In consultation with the community nurse groups, the planned activity was agreed with varying increases as shown below:

  • District Nurses: 75% Direct including Travel
  • Evening Service: 75% Direct including Travel
  • Night Service: No change as service is either continued or not
  • Health Visitors: 65% Direct including Travel
  • Continence: 75% Direct including Travel
  • Palliative Care: 75% Direct including Travel

This was achieved by designing a capacity planning tool which built up from individual to team to speciality. At each level the activity was agreed as achievable by the nurses/managers involved. The net effect of this increase in potential activity was to release a number of nurses to do additional activities and so reduce the reference costs.

A management information system was also introduced which now provides accurate timely information on all operational indicators for the management team weekly meeting. Weekly activity has now increased to an annual potential of 161% of 2004-5 activity.

Community Clinic Centres

In consultation with the Senior Administrators, the process of planning and measuring the clinical activity was agreed and installed. This was achieved by designing a capacity planning tool which built up from individual clinic details to area summaries. Three measurements were produced.

1. Planned annual utilisation of clinics. This took the details of all clinics and averaged it to take into account of clinic frequencies i.e. weekly, fortnightly, monthly to give an overall percentage if clinics were ran as planned.

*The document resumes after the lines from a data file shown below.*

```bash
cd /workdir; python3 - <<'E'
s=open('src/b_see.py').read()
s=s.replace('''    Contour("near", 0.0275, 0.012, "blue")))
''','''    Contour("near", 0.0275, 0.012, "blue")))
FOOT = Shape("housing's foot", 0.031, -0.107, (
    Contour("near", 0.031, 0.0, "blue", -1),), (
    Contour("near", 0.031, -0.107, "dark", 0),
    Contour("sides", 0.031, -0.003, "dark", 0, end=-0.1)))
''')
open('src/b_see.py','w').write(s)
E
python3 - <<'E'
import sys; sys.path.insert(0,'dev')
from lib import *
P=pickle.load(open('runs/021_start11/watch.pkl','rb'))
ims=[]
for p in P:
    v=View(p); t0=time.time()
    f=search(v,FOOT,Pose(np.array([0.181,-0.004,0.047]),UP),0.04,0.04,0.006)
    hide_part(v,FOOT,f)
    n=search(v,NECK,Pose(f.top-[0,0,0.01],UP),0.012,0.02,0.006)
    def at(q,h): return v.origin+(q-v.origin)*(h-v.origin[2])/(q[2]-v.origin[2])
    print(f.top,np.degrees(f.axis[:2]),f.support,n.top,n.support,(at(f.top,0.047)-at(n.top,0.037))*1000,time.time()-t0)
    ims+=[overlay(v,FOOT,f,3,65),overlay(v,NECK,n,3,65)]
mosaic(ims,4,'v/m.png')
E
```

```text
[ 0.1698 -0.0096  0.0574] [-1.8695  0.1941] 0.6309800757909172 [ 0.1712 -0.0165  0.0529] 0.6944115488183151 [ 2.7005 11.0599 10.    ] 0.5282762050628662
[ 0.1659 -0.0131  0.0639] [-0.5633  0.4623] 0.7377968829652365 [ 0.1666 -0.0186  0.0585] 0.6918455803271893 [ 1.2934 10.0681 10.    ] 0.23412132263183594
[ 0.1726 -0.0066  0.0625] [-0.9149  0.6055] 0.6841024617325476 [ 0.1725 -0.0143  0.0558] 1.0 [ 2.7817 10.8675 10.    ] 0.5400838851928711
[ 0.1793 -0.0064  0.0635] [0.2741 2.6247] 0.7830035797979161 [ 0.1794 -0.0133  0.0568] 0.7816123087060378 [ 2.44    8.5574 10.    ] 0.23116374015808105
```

2. Planned weekly utilisation of the clinics for 4 weeks in advance. This is to take into account all the planned clinics that were not run or cancelled. It would also be used to switch sessions on or off as direct booking comes on line.

3. Patient numbers attending each clinic and therefore the actual utilisation using standard appointment times.

The results of this were:

North Locality

Annual Plan Average: 47.6% Weekly Plan Average: 49.4% Actual Utilisation: 16.8%

South Locality

Annual Plan Average: 49.6% Weekly Plan Average: 53.5% Actual Utilisation: 23.4%

This management information system now provides accurate timely information on all operational indicators for the management team weekly meeting and has allowed strategic decisions to take place to reduce the estate required to service the population needs.